Figure 12 shows the comparison results of the significant wave height (
Hsig) retrieved by the interferometric phase (ΔΦ) and target distance (
R). The significant wave heights retrieved by the proposed method have an RMSE of 8.03 cm and a correlation coefficient of about 0.814, respectively. For this case, because the change in wave height is directly measured at the nadir angle by the distance (
R), the existing method shows better performance of an RMSE of 7.03 cm and a correlation coefficient of 0.873. In other words, this is due to a difference between the estimates and the measurements, we confirmed that the estimates also show an analytical ability comparable to the measurements.
Finally, the observational performances for wind speed and significant wave height are summarized again in
Table 2, and in particular, the performance improvement at the high incident angles can be confirmed.
6. Conclusions
The self-interferometric phase (ΔΦ)-based analysis technique for sea surface observation was proposed to improve the operational efficiency under the observational condition with a high incident angle of more than 30°, which is hard to distinguish from system noise floor due to very low strength of the radar backscatter signal. Through the observation results for wind speed, we confirmed the enhanced performance of the proposed phased-based analysis technique, which shows a correlation coefficient of 0.776 and an RMSE of 1.692 m/s at all observational conditions. Especially at the high incident angle of more than 30°, it indicates much better stable performance than the existing method using Doppler frequency (fD). Moreover, we confirmed that the self-interferometric phase data are not only extracted from the back-projected signals but also the back-projection algorithm can be effectively applied to analyze the phase variation of the moving sea surface.
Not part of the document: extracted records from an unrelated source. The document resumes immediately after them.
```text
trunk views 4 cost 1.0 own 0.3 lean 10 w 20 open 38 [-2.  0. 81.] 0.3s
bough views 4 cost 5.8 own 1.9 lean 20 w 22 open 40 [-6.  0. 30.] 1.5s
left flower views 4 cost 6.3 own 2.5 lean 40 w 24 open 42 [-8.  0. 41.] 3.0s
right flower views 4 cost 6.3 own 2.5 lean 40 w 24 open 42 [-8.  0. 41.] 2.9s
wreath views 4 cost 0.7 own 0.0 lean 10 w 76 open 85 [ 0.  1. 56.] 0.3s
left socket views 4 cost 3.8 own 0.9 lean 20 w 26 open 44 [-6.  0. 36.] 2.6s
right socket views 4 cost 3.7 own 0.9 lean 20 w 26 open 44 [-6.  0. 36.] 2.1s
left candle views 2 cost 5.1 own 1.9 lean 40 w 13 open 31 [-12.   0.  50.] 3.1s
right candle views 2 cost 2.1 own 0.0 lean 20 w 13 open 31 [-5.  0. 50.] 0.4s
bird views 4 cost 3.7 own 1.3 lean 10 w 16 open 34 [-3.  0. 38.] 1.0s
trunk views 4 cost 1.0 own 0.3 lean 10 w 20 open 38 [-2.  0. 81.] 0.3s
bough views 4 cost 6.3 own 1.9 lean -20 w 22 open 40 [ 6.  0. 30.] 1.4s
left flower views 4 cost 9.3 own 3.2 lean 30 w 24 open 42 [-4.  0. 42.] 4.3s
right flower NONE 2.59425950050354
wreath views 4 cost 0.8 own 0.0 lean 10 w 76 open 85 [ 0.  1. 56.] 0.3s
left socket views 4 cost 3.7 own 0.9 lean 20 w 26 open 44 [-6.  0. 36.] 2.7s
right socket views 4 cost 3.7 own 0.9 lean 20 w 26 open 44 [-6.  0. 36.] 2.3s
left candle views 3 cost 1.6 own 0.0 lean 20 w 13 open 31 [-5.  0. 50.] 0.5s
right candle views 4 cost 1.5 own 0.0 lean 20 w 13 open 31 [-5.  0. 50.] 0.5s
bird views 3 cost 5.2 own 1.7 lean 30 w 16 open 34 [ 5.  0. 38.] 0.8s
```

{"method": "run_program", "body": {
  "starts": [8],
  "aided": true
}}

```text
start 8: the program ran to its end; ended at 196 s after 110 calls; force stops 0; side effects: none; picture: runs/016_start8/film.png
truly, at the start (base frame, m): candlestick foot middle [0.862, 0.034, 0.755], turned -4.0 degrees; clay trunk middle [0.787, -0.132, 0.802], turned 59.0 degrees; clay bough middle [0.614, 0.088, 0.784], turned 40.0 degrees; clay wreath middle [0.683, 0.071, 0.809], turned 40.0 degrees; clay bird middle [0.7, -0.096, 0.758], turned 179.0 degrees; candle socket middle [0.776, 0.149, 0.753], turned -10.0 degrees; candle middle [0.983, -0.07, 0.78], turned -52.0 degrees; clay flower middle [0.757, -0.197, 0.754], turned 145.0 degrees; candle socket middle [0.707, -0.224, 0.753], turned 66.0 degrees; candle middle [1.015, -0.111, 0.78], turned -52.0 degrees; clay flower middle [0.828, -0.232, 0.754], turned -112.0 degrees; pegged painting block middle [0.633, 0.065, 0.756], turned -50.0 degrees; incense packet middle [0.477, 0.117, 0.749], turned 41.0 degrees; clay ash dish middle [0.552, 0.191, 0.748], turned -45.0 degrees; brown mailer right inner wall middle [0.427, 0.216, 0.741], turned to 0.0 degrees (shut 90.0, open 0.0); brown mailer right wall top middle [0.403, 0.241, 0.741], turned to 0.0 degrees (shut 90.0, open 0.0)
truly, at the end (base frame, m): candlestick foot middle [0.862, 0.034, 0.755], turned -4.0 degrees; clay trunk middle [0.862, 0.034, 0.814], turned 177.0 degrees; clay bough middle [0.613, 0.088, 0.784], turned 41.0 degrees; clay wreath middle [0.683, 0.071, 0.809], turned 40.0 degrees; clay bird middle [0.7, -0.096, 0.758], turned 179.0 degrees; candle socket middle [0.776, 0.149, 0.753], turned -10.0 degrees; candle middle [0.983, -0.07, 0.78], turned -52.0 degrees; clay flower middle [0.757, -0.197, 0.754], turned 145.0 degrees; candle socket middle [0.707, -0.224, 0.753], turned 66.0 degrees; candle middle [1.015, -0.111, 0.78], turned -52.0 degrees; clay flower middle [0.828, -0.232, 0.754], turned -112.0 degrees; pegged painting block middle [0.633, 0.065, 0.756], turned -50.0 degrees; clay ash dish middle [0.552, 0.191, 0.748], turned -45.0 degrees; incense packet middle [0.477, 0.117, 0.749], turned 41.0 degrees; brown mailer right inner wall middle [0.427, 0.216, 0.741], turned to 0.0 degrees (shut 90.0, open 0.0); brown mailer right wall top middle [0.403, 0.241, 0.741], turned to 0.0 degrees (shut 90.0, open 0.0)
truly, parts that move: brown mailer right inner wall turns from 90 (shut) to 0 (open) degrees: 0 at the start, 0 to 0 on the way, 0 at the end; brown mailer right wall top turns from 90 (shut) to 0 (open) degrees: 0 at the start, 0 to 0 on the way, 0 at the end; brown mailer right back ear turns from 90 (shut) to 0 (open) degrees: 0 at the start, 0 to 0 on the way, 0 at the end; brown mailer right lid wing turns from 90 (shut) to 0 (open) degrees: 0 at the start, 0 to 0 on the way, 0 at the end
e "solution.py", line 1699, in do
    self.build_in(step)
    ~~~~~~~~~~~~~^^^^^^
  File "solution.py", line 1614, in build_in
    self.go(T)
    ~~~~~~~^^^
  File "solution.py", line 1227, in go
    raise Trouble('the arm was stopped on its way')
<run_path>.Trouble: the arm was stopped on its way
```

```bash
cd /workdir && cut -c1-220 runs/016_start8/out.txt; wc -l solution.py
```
Moreover, the proposed method can more effectively filter the radar backscatter signals near the beam center from the spatially or electrically unwanted signals because the self-interferometric phase information is collected from the fixed reference position given by the back-projection algorithm. As a result, the observation data stability or analysis performance could be improved.
Through various analysis results using actual raw data, this technique showed enough potential for sensing the delicate changes in the smooth sea surface, where the capillary wave is dominant. Moreover, the interferometric phase data, including all of the vertical and horizontal components of the sea surface movement, can simultaneously retrieve the physical oceanographic parameters, such as ocean wind and significant wave height, without any other processing or radar parameters. For significant wave height, the usage may be limited because the operating mode for altimeter is available. Nevertheless, in the retrieval of wind speed, it is very effective for analyzing the horizontal component even at the high incident angle because of using the signals projected onto the flat surface by the back-projection algorithm. Finally, it shows that this analysis technique using the self-interferometric phase data has not only enough performance to compensate for the vulnerability of sea surface observation at the high incident angles but also has a limitation of observational range due to a short wavelength of X-band frequency. Further study using a relatively lower frequency such as L- or C-bands may also be needed to extend the detectable range to more rough sea surfaces.